Decisão da presidente da Corte suspende efeitos de medida anterior e impede, por enquanto, a posse de candidato ligado ao concurso da Polícia Civil de 2001.
A presidente do Tribunal de Contas do Estado do Amazonas (TCE-AM), Yara Amazônia Lins Rodrigues, revogou a medida cautelar que determinava a nomeação de Adauto Lúcio Maués Nazareth para o cargo de delegado da Polícia Civil do Amazonas.
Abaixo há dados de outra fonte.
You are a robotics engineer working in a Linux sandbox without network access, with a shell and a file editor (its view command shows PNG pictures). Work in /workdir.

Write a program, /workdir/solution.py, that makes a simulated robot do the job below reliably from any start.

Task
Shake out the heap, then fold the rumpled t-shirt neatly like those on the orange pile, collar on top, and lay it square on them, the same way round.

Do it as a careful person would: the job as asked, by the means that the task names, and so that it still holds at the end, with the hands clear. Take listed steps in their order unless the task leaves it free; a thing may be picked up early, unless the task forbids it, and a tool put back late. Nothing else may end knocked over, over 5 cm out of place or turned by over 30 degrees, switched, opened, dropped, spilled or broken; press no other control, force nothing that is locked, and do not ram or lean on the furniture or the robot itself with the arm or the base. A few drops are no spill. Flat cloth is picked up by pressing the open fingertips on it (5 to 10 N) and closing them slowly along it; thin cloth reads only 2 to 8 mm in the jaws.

A decisão monocrática foi assinada nesta quinta-feira (9) e suspende integralmente os efeitos da liminar anteriormente concedida.
A mudança ocorreu após um pedido de reconsideração apresentado pelo Sindicato dos Delegados de Polícia Civil de Carreira do Estado do Amazonas (Sindepol-AM), que ingressou no processo como terceiro interessado. A entidade sustentou que a nomeação poderia comprometer a estrutura da carreira e contrariar entendimentos já firmados pelo Supremo Tribunal Federal (STF).
Ao analisar o recurso, a conselheira entendeu que a medida cautelar havia ultrapassado os limites próprios das decisões de urgência, antecipando os efeitos do julgamento definitivo antes da conclusão da análise técnica do caso.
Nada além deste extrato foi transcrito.